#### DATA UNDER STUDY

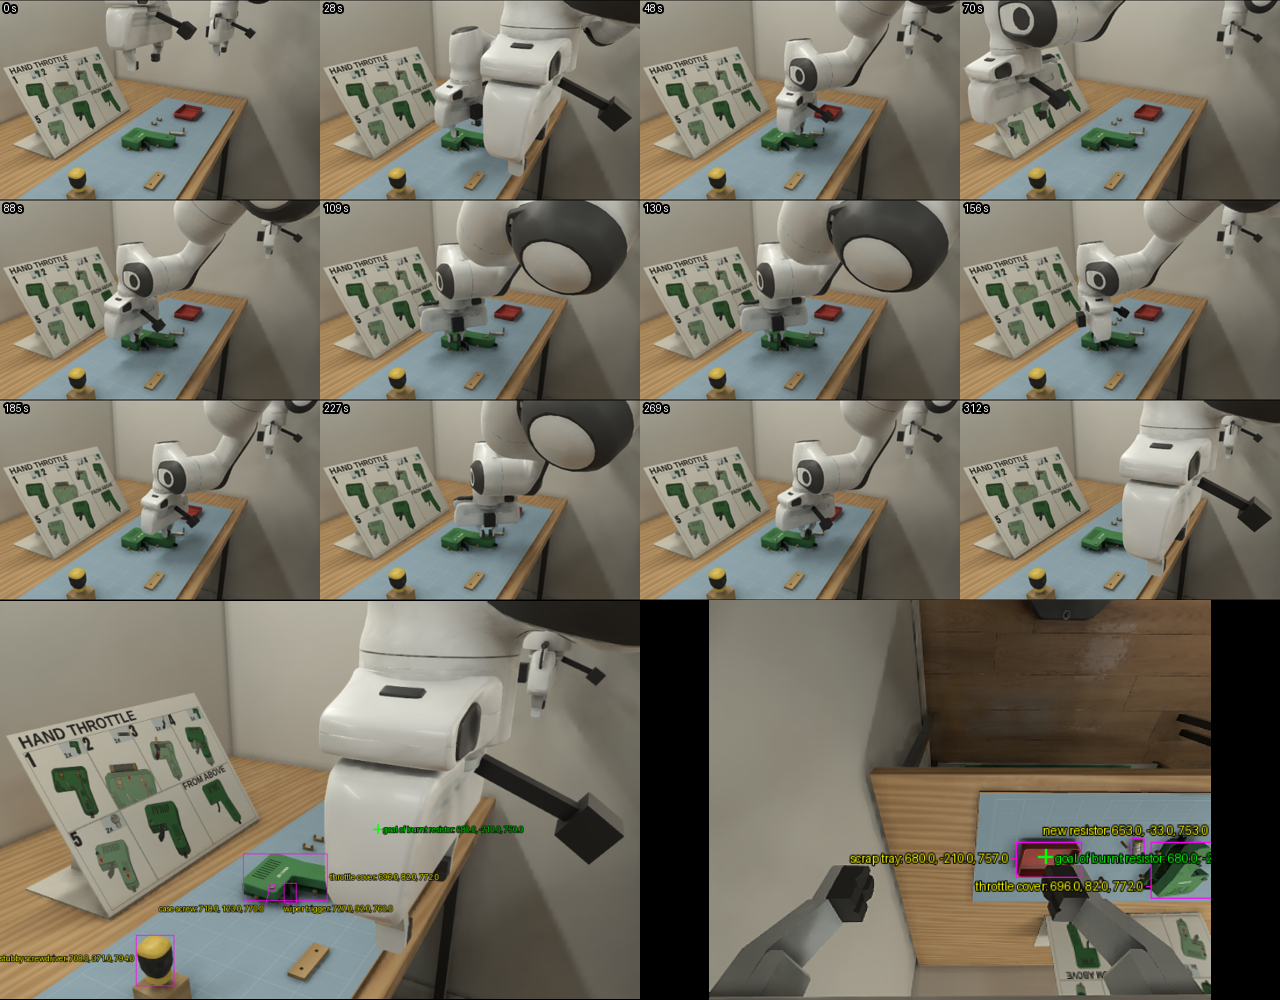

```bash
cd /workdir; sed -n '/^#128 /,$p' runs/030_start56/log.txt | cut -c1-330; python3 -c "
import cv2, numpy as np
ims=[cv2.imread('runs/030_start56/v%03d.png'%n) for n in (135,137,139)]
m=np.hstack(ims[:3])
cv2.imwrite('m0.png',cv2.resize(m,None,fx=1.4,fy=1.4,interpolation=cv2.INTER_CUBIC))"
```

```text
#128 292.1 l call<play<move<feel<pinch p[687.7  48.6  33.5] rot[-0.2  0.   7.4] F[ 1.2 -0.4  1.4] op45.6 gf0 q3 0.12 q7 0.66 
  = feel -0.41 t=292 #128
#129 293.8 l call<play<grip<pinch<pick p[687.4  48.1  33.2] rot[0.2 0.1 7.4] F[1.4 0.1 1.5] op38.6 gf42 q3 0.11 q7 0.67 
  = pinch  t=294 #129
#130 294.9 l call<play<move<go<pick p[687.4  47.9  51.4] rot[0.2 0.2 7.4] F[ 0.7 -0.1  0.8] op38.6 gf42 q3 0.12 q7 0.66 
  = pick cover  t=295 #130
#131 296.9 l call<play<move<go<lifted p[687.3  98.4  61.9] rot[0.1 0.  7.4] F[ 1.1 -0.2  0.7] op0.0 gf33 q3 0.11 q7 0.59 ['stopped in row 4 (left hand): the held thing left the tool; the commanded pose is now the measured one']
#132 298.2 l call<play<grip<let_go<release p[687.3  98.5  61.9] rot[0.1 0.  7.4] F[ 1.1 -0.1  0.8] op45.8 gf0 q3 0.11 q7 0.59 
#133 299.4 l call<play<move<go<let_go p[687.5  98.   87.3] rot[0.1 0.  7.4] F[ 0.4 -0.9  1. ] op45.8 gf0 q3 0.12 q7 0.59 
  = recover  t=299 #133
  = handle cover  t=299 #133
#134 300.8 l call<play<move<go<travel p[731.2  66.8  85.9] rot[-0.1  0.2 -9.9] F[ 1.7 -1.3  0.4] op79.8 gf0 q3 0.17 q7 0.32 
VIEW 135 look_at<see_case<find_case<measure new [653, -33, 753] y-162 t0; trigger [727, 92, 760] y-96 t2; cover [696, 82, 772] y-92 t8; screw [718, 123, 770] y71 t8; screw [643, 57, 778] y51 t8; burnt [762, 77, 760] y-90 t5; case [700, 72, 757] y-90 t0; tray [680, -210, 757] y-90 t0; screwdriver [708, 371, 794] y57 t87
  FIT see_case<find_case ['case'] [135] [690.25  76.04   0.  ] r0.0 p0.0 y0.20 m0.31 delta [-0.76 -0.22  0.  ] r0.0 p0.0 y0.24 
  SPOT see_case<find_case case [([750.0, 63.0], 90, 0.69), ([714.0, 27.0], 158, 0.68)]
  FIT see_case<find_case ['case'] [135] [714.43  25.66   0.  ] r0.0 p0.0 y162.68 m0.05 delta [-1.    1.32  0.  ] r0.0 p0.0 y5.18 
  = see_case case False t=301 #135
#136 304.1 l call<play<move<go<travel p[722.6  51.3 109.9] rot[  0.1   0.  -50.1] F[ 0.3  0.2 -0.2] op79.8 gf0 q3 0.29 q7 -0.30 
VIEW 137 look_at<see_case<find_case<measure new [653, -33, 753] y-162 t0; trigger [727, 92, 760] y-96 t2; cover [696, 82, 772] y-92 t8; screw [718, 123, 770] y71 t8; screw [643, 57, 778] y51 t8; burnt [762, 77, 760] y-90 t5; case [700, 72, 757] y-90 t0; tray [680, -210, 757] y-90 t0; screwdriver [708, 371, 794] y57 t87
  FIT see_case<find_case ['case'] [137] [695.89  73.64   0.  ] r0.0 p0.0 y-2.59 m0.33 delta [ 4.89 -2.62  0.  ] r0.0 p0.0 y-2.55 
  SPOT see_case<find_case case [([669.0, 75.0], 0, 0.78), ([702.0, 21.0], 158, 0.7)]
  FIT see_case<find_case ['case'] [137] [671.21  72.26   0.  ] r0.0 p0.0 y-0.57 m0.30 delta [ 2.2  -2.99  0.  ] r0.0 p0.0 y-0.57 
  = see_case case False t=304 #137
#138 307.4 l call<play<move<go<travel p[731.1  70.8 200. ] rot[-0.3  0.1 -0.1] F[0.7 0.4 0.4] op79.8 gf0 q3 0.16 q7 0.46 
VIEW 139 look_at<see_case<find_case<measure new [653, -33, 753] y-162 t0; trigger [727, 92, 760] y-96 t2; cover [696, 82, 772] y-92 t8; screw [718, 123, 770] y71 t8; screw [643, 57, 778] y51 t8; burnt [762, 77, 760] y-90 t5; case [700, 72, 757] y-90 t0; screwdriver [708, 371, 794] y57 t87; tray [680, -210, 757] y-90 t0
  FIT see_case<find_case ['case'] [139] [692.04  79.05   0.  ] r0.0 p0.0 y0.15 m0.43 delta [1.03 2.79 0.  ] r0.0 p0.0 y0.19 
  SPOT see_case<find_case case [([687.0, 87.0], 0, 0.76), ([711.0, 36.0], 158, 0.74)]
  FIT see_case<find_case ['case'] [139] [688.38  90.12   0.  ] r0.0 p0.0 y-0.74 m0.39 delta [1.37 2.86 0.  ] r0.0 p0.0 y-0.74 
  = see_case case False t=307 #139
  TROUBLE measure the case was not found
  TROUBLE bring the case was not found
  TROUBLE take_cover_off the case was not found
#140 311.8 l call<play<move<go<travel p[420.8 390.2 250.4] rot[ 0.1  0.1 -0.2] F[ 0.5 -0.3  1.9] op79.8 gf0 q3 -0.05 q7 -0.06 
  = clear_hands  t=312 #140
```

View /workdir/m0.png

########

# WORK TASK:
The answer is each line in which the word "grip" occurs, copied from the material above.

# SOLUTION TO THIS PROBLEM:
#129 293.8 l call<play<grip<pinch<pick p[687.4  48.1  33.2] rot[0.2 0.1 7.4] F[1.4 0.1 1.5] op38.6 gf42 q3 0.11 q7 0.67 
#132 298.2 l call<play<grip<let_go<release p[687.3  98.5  61.9] rot[0.1 0.  7.4] F[ 1.1 -0.1  0.8] op45.8 gf0 q3 0.11 q7 0.59 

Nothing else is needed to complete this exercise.